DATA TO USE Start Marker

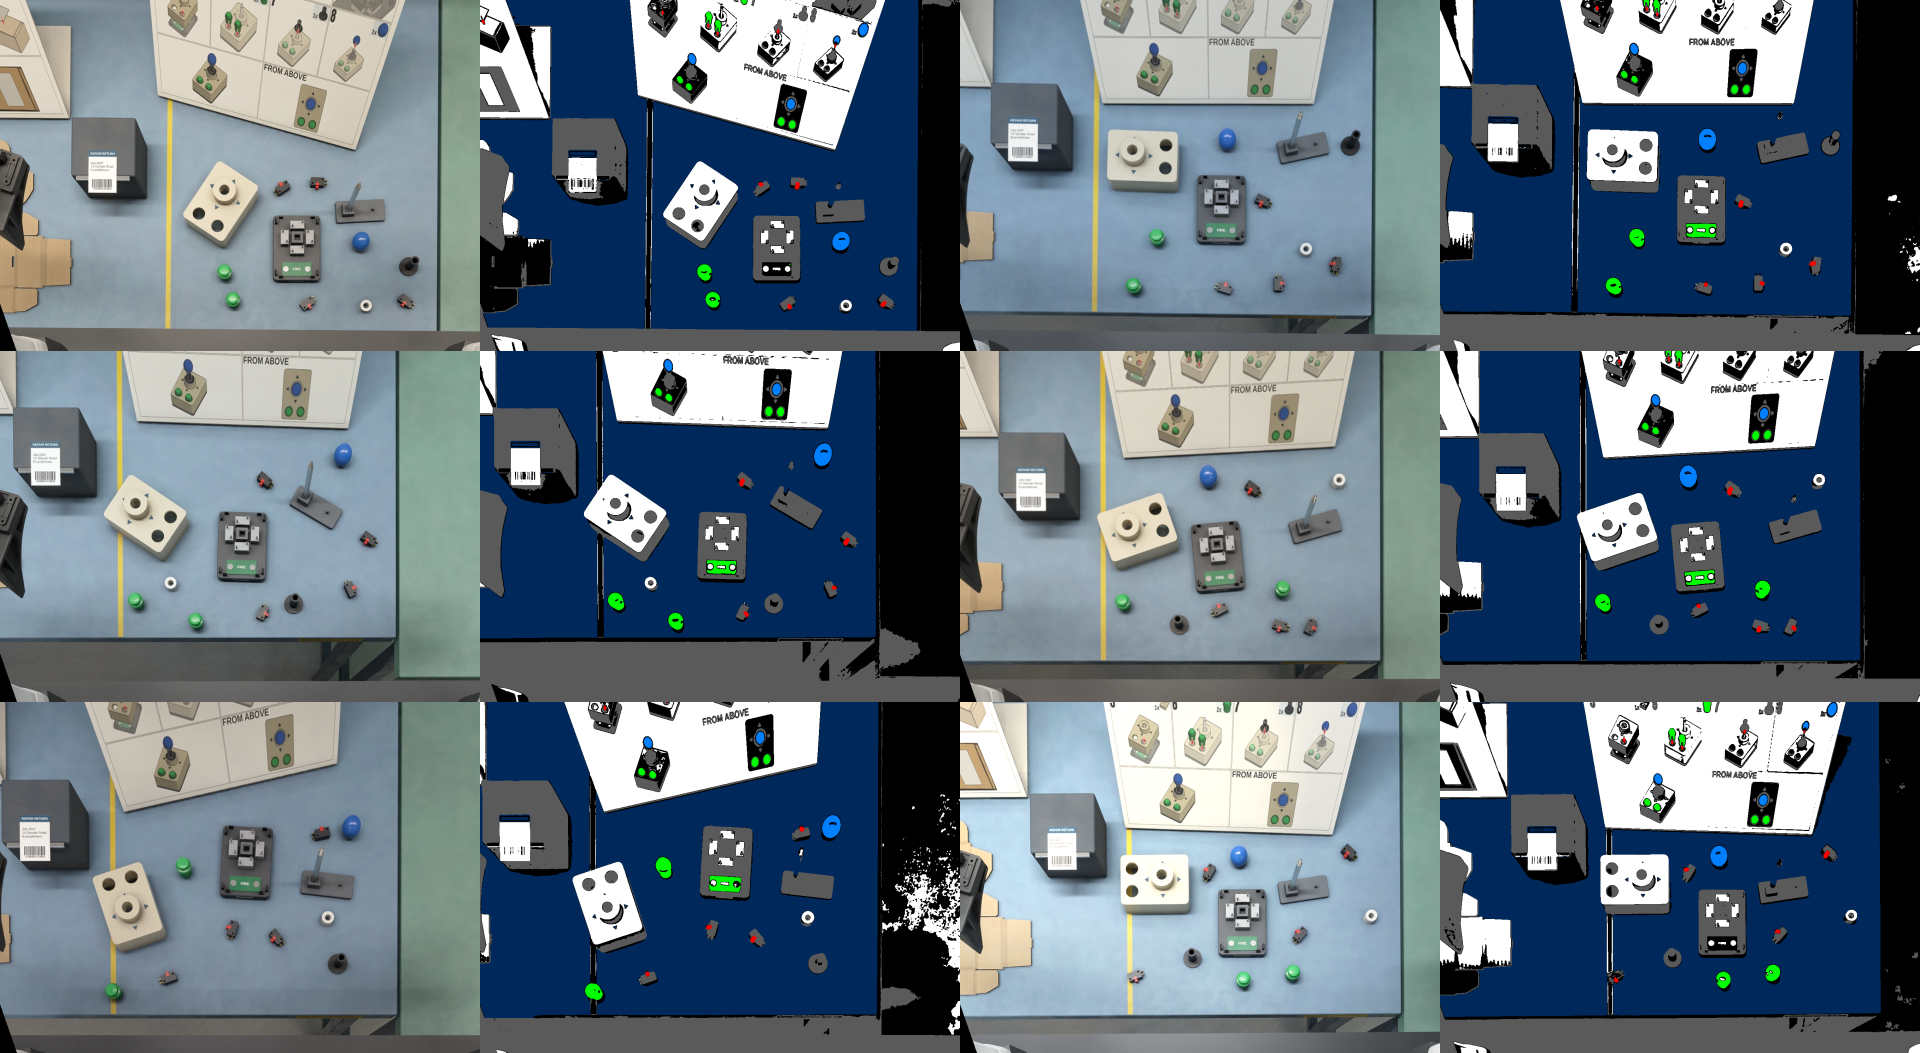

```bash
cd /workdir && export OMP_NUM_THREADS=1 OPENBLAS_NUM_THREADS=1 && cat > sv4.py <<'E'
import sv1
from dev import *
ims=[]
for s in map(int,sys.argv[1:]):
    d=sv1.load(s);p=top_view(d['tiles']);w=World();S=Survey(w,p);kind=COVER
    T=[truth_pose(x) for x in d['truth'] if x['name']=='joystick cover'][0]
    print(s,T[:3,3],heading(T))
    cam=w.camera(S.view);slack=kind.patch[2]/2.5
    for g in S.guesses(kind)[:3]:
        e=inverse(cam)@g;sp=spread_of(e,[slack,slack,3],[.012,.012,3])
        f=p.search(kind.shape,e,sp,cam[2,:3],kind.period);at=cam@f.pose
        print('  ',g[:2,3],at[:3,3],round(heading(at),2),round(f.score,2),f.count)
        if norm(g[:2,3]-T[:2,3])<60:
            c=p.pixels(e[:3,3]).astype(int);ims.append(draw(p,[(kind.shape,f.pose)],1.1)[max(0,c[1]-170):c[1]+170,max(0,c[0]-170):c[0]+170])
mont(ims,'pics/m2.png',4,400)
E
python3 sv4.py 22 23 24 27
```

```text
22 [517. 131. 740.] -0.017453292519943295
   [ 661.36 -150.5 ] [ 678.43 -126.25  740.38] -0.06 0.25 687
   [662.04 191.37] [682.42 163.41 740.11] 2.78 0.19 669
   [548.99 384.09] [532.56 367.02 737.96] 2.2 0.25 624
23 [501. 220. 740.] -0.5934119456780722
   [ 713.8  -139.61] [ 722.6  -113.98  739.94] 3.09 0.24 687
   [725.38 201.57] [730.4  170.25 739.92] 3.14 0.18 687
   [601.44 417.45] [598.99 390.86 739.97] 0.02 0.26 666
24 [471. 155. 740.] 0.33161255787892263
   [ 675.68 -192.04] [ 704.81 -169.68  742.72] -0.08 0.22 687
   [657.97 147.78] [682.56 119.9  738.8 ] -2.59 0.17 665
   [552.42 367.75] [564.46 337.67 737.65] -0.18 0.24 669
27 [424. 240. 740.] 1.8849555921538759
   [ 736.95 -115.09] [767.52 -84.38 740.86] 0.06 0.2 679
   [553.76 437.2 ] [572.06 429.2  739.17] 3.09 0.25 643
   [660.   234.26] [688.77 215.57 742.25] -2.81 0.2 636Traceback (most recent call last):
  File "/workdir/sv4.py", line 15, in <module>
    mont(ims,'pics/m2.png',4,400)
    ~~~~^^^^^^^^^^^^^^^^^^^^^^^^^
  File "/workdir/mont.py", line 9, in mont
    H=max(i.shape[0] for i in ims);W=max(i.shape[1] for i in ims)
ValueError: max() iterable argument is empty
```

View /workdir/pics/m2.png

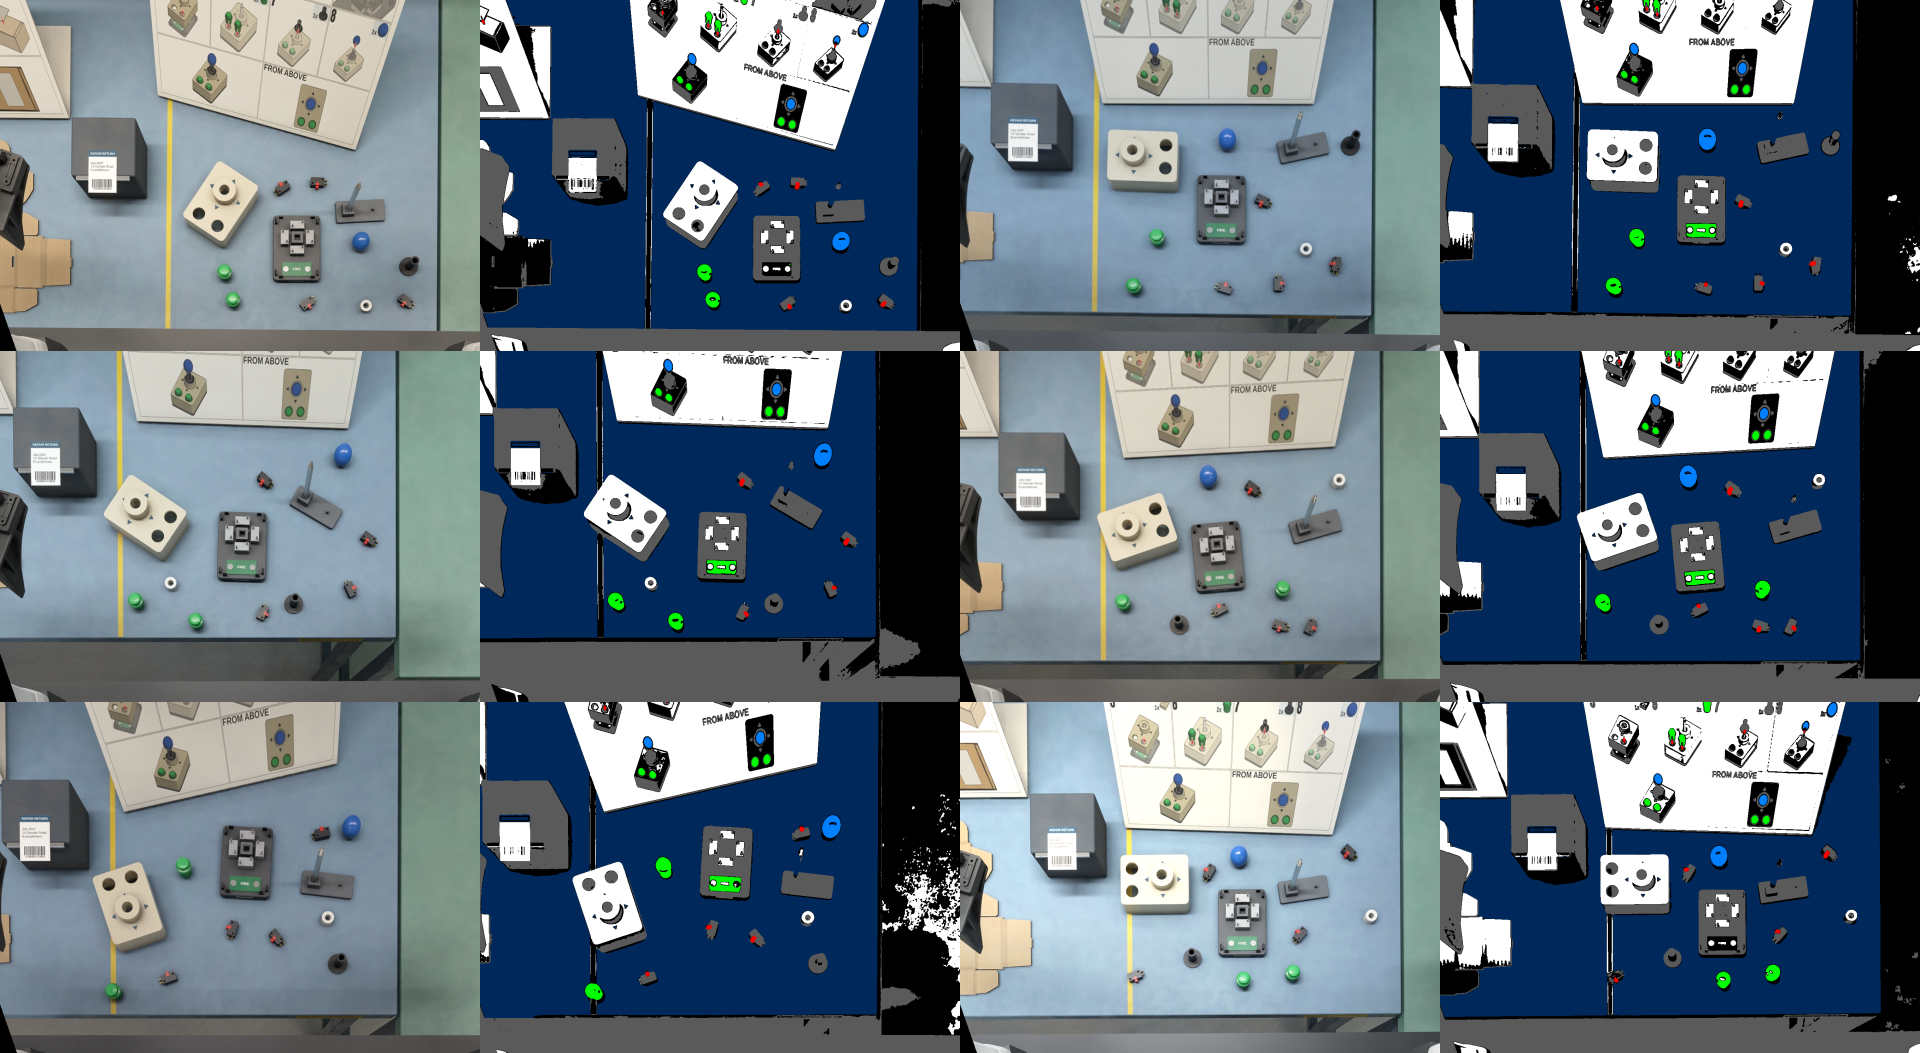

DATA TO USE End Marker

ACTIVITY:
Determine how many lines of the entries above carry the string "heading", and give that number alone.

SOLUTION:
2